Лошадь Есугея шла шагом, на ходу пощипывая траву. Солнце перевалило за полдень, но жара не спала, степь была пустынной. Есугей забыл совсем, что он едет на охоту. Мысли цеплялись одна за другую, как звенья цепи, но о чем бы он ни думал, воспоминание о девушке-облаке неясным беспокойством жило в нем. Чем дальше уезжал от тальниковых зарослей на берегу Онона, тем отчетливее становилось это беспокойство. Он уже понимал, что завидует харачу-меркиту.
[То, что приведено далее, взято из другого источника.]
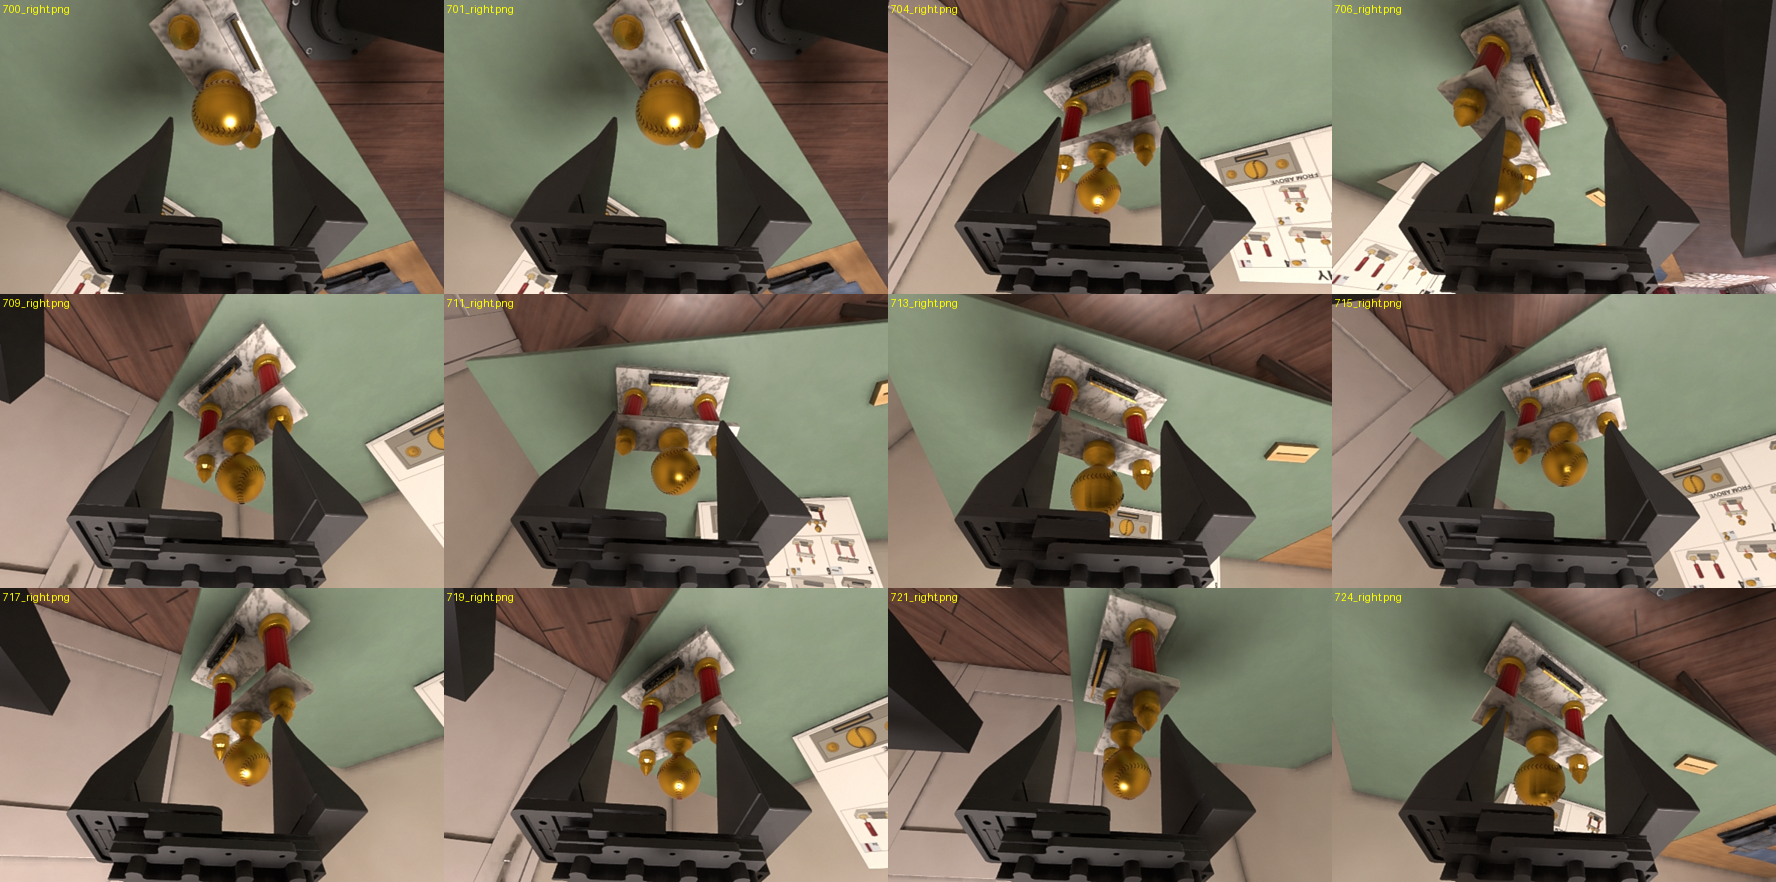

Есугею давно пора было обзавестись женой. У всех его братьев, даже у младшего, есть жены, а вот ему не повезло. Отец высватал для него невесту в одном из племен, кочующих близ Великой китайской стены. Но когда пришло время везти невесту домой, на племя напали татары, многих людей поубивали, многих, в том числе его невесту, увели с собой. Потом умер его отец, храбрый Бартан-багатур, потом начались войны, и его юрта до сих пор остается пустой. Оттого он все время пропадает на охоте. Если бы очаг его юрты разжигала такая же красавица, как невеста этого меркита…

Еще ничего не решив, он поднял поводья, круто развернул лошадь и во весь опор помчался домой.

Юрты его племени вольно раскинулись на плоской возвышенности у Онона.

Табуны лошадей, пережидая жару, стояли в реке, на берегу лежали овцы. В жидкой тени от молодых березок спали пастухи, возле них сидел облезший пес, тяжело дышал, высунув розовый язык.

Есугей спешился у юрты своего брата Некун-тайджи. Стремительно откинув полог, он переступил порог. В юрте было сумрачно и прохладно. У очага, подвернув под себя ноги, сидели братья – Некун-тайджи и Даритай-отчигин. Должно быть, в выражении его лица было что-то такое, что встревожило братьев, оба молча уставились на него в ожидании. Есугей, смирив нетерпение, присел рядом с братьями, выпил чашку кумыса. Обычай не велит уважающему себя человеку уподобляться суетливой сороке. С медлительной почтительностью обратился к хозяину юрты, старшему по возрасту брату:

вернуться

1

Оэлун – облако.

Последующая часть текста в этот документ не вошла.